スポーツ報知 2024年9月24日 7時0分

 秋場所を制した関脇・大の里が昭和以降最速の所要9場所での大関昇進を確実にした。スポーツ報知では「ちょんまげ新大関 大の里の軌跡」と題して、強さの源流に3回連載で迫る。第1回は誕生から小学生時代。

 2000年6月7日。角界の大器、大の里は4060グラムで中村家の長男として誕生した。母・朋子さん(48)が「(名前は)タイキよりダイキにしたかった」と考え、漢字も画数の良さから「泰輝」と命名された。

 実は最初に興味を持ったのは野球だった。大の阪神ファン。小学校に入学してすぐに、父・知幸さん(48)に「野球がしたい」と伝えた。だが、全日本青年相撲選手権団体で優勝経験があった父は、息子にはまず足腰鍛錬のため、土俵に立ってほしかった。父から「野球道具を買うお金がない」とはぐらかされ、導かれるままに石川・津幡町少年相撲教室へと向かった。もちろん、「お金がないというのは口実」と知幸さん。稽古は週2回で1日2時間だった。大の里少年は「最初は嫌々だった」と泣きながら、まわし姿になった。

 小学校でも背の順は常に一番後ろで、同世代より二~三回りも体格が大きかった。気がつけば北信越大会では敵なし。すっかり野球熱は冷め、相撲にのめり込んだ。地元で開催された高校相撲金沢大会にも足を運び、最前列で必死にメモを取った。

 小5からは、高校を卒業したばかりで当時120キロあった同教室の長井恒輝コーチ(32)=現監督=を相手に、突き押しを磨いた。一方で、小6時の全国わんぱく相撲では、パリ五輪の柔道男子で銀メダルの村尾三四郎(24)に5回戦で負けるなど伸び悩んだ。すでに身長176センチあった大の里少年は「甘い環境を捨てないといけない」と、誘われていた新潟・能生(のう)中への“留学”を決めた。
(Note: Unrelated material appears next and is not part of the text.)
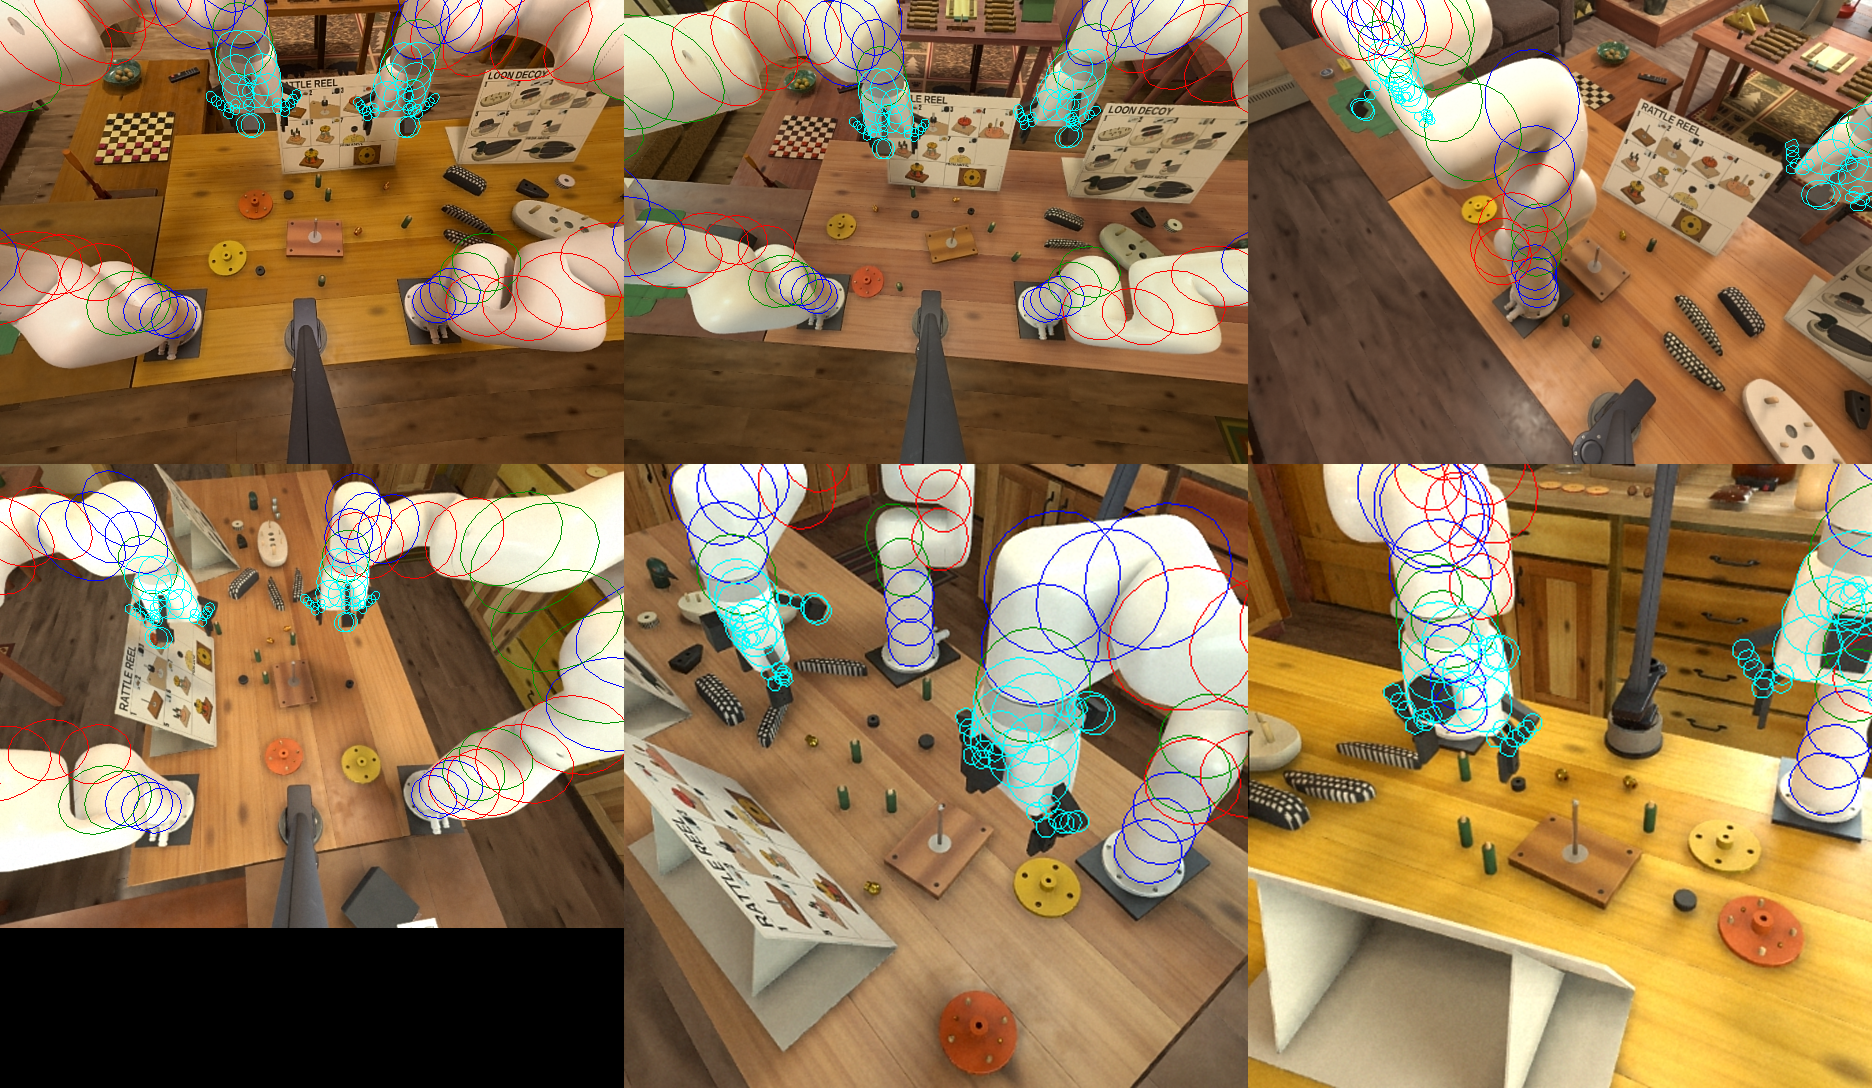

 だが、地元の石川・津幡町は相撲どころで知られ、少なからず周囲から反発の声も聞こえてきた。長井氏は「小6で相撲の世界で食っていくと決めた。稽古と同じように食らいつくタイプだから」と快く送り出した。旅立ちの日、小学校の友人13人が自宅に来て見送ってくれた。必ず強くなる―。不退転の決意で新潟へと向かった。